The occasional comment from Buck or Rayford can’t make up for the fact that 99 percent of the plot, dialogue and description of this book simply forgets or ignores that the world of Tribulation Force is a world without children.

I mention this often, but I can’t say it often enough. It is a fundamental mistake that infects and destroys everything else in this book and in the whole series of books. It’s a screechingly dissonant note that drowns out every other chord. It becomes as pervasive, constant and insurmountable an obstacle for the reader as it would be a pervasive, constant and insurmountable fact for every parent, every non-parent, every survivor in the story.

It doesn’t matter who the character is or what the words might be that Jenkins has given them to say. The words are wrong. The words are out of character. The conversation shouldn’t be happening. It doesn’t matter if it’s Chaim, Hattie, Bruce, Steve, Alice, Verna, Marge, Earl, Stanton Bailey or Jimmy Borland talking. Anything they say, anything at all, other than “My God, the children — the children” is the wrong thing to say. Any other topic is the wrong topic. Any other conversation is the wrong conversation.

LaHaye & Jenkins want all of these characters to simply move on, continuing with their lives as though nothing has changed. They need characters to behave this way because the End Times check list requires it. But it is impossible and unimaginable. And that means the End Times check list is, itself, impossible and unimaginable.

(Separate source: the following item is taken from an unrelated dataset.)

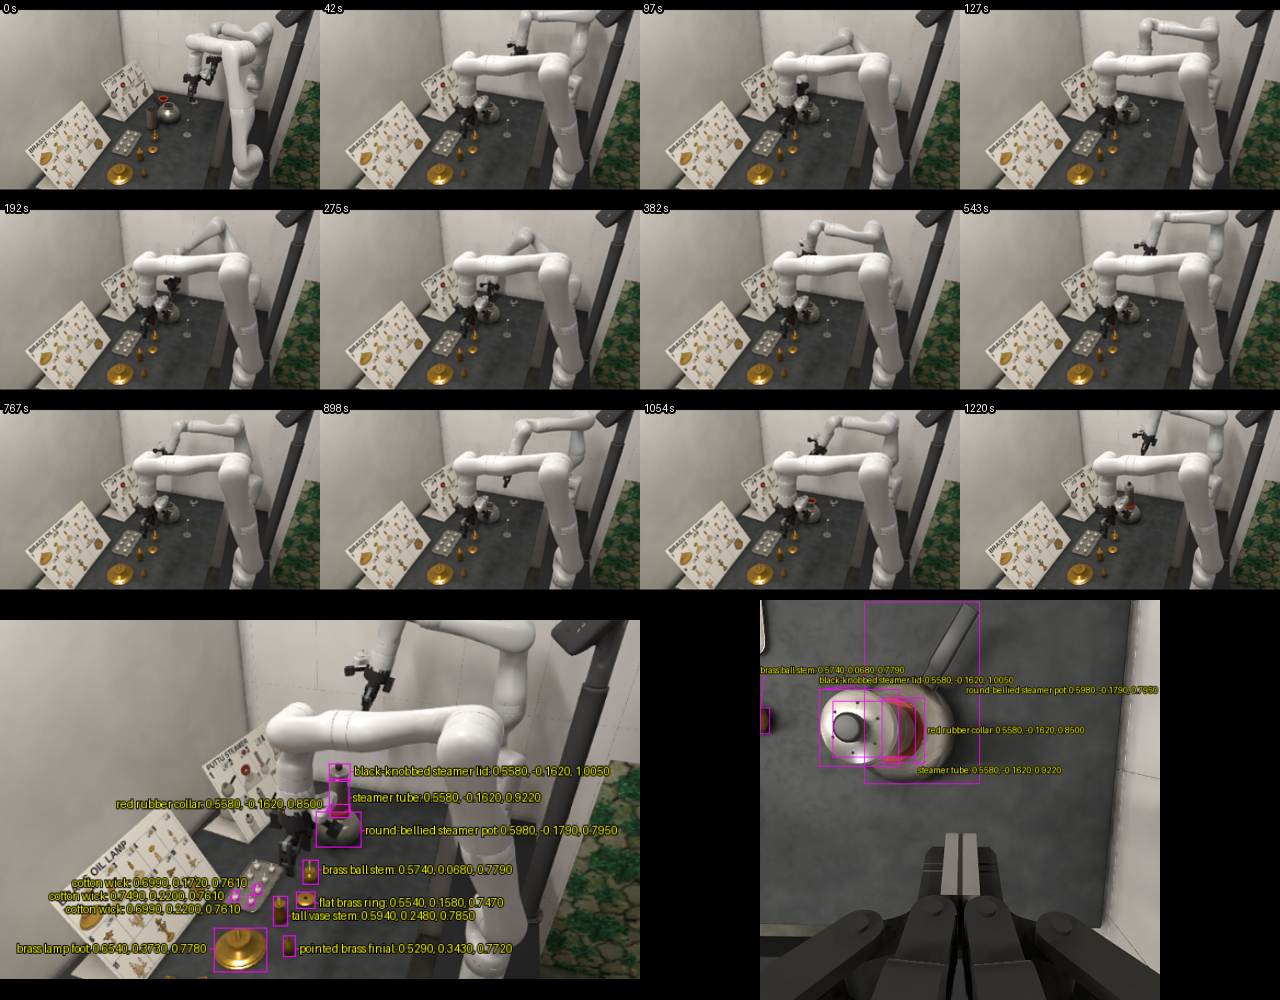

So much of the rest of these books is laughably wrong in a whole host of ways, but those mistakes are all overshadowed by the absence of the absence of the children.

The main subject of Buck and Steve’s conversation here, for example, is the United Nations’ impending peace treaty with Israel — a plot development premised on a vast misunderstanding of the U.N., of peace treaties and of Israel. Dozens of objections and questions arise. How would such a treaty be ratified? Why isn’t Russia — portrayed in these books as uncontrollably hostile toward Israel for no apparent reason — vetoing this? Whatever happened to the security council? Was the U.N. previously at war with Israel?

The Air Force One subplot offers its own array of howling errors and inaccuracies. Every chapter — nearly every page — of this book is a minefield of such mistakes, misapprehensions and misrepresentations.

But none of them can compare to the gigantic ever-present wrongness underlying and dominating everything else that happens here: This story is set in a world without children, but this is not the story of a world without children.